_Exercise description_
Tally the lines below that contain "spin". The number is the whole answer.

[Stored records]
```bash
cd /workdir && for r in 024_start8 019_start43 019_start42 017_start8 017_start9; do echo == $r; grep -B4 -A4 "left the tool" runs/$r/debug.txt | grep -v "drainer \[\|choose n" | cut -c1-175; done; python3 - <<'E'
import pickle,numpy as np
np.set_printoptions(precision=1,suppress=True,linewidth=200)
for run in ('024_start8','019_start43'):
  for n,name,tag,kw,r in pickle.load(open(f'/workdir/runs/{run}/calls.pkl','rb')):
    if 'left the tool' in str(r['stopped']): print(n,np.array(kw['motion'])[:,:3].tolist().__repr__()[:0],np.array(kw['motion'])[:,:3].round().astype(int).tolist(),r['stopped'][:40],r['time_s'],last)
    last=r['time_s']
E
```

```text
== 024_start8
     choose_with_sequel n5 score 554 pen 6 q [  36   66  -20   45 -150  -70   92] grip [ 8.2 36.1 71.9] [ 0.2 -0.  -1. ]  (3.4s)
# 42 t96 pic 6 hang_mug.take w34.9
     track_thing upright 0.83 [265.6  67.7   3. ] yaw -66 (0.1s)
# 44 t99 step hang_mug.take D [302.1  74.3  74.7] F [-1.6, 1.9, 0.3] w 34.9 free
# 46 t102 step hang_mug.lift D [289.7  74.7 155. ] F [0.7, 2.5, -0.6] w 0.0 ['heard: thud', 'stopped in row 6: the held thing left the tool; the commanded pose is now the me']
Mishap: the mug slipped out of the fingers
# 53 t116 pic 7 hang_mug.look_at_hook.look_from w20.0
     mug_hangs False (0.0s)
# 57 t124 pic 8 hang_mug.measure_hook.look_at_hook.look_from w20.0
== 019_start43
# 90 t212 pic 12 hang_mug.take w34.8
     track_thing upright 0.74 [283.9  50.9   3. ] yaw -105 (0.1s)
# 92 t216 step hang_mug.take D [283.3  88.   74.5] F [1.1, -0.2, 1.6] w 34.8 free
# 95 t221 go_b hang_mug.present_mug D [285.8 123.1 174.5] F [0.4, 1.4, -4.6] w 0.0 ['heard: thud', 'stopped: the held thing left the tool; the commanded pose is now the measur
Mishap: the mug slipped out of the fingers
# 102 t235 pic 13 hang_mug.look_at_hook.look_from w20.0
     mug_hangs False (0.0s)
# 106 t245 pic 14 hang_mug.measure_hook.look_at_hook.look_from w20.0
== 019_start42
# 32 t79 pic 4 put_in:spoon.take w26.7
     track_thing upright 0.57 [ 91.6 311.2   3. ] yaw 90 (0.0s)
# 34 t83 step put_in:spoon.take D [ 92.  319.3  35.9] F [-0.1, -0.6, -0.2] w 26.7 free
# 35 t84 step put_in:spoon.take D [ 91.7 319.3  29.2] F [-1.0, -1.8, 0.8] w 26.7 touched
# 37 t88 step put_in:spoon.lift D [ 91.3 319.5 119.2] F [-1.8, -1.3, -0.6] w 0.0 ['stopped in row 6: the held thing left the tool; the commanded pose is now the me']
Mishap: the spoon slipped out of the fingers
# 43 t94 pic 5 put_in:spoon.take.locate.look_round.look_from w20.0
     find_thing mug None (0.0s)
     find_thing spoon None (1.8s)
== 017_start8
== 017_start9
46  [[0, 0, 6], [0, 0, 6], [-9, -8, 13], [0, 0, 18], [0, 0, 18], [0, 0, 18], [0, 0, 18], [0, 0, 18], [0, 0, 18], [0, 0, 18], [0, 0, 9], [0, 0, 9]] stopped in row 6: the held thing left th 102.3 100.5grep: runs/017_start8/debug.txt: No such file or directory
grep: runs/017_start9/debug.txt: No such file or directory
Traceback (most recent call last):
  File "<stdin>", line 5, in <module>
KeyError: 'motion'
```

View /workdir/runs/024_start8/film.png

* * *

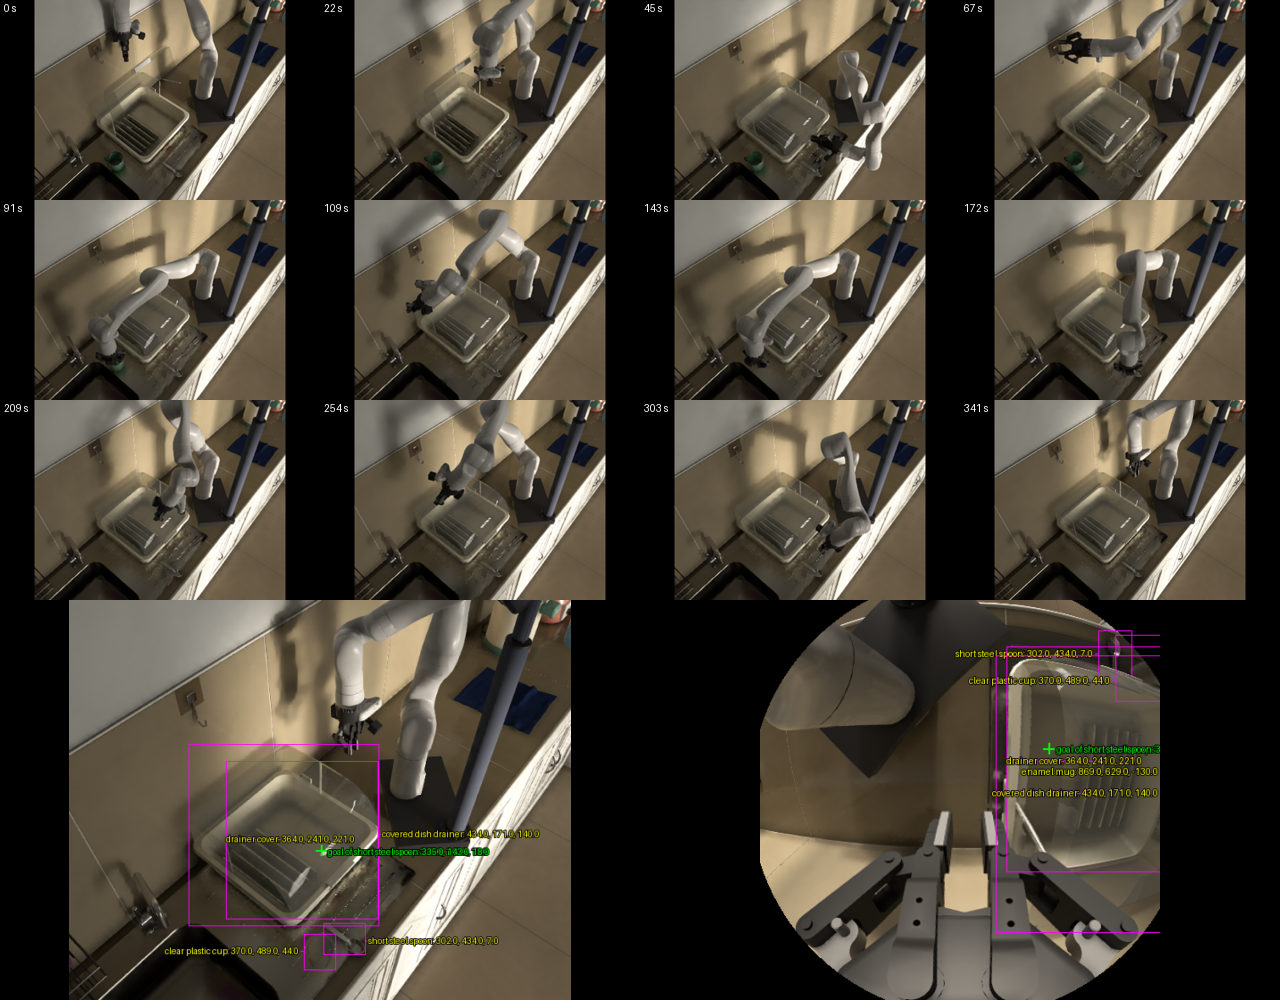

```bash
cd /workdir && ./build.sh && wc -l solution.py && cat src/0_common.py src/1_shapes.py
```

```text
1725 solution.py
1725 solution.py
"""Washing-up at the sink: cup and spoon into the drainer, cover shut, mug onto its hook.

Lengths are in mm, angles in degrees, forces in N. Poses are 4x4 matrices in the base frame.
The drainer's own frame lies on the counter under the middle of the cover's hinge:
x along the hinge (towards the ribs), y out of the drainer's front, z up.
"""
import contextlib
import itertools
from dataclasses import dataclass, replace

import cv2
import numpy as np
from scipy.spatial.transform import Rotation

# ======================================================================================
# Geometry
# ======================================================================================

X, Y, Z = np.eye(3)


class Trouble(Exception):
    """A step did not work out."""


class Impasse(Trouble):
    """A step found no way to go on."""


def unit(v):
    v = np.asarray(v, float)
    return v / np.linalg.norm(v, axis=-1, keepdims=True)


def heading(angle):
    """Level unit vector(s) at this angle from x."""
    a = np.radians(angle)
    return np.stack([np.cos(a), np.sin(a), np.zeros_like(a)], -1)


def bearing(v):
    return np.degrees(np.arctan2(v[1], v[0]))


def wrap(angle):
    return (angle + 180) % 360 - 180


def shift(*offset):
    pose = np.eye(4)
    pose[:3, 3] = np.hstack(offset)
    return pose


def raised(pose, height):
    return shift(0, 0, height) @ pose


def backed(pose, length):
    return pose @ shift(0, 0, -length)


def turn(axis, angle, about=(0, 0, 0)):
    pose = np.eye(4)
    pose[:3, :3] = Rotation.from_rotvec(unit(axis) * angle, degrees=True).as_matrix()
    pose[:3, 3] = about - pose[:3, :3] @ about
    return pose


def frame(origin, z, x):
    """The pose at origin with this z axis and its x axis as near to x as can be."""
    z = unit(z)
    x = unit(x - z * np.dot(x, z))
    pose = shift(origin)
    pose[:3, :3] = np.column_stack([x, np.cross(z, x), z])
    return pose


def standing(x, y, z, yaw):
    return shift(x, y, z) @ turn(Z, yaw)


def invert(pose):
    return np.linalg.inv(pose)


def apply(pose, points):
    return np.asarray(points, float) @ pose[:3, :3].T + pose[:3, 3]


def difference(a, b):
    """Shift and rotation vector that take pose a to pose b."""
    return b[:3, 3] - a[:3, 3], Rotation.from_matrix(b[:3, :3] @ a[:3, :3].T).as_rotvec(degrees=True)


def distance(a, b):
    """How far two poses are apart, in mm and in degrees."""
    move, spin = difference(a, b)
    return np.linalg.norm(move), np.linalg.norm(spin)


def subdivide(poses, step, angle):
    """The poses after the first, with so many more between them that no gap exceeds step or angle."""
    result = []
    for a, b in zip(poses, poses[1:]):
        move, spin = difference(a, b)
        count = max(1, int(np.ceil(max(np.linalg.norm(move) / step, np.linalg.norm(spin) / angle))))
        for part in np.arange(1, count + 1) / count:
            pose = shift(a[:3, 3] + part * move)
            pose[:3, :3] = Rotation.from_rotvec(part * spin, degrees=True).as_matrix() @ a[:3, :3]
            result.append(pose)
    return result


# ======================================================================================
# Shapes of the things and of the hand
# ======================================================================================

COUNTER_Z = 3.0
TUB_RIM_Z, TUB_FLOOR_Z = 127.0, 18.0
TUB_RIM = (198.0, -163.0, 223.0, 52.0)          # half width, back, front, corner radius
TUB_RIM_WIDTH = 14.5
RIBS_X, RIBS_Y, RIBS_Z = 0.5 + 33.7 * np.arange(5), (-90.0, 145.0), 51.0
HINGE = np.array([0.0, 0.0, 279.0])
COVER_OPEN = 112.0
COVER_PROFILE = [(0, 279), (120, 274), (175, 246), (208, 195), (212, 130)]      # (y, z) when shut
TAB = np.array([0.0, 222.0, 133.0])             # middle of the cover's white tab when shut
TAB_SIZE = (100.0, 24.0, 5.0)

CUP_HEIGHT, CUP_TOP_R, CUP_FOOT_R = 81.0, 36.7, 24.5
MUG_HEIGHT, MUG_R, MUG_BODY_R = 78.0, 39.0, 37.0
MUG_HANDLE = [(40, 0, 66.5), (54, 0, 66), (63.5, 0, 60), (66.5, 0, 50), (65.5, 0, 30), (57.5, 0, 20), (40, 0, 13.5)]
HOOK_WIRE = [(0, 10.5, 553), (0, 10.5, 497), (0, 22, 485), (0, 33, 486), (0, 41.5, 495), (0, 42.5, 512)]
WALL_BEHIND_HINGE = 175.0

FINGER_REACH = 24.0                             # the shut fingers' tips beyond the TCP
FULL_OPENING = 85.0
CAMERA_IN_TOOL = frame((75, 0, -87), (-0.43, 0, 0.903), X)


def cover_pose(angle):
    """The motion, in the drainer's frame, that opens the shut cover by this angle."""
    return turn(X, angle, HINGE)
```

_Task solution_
5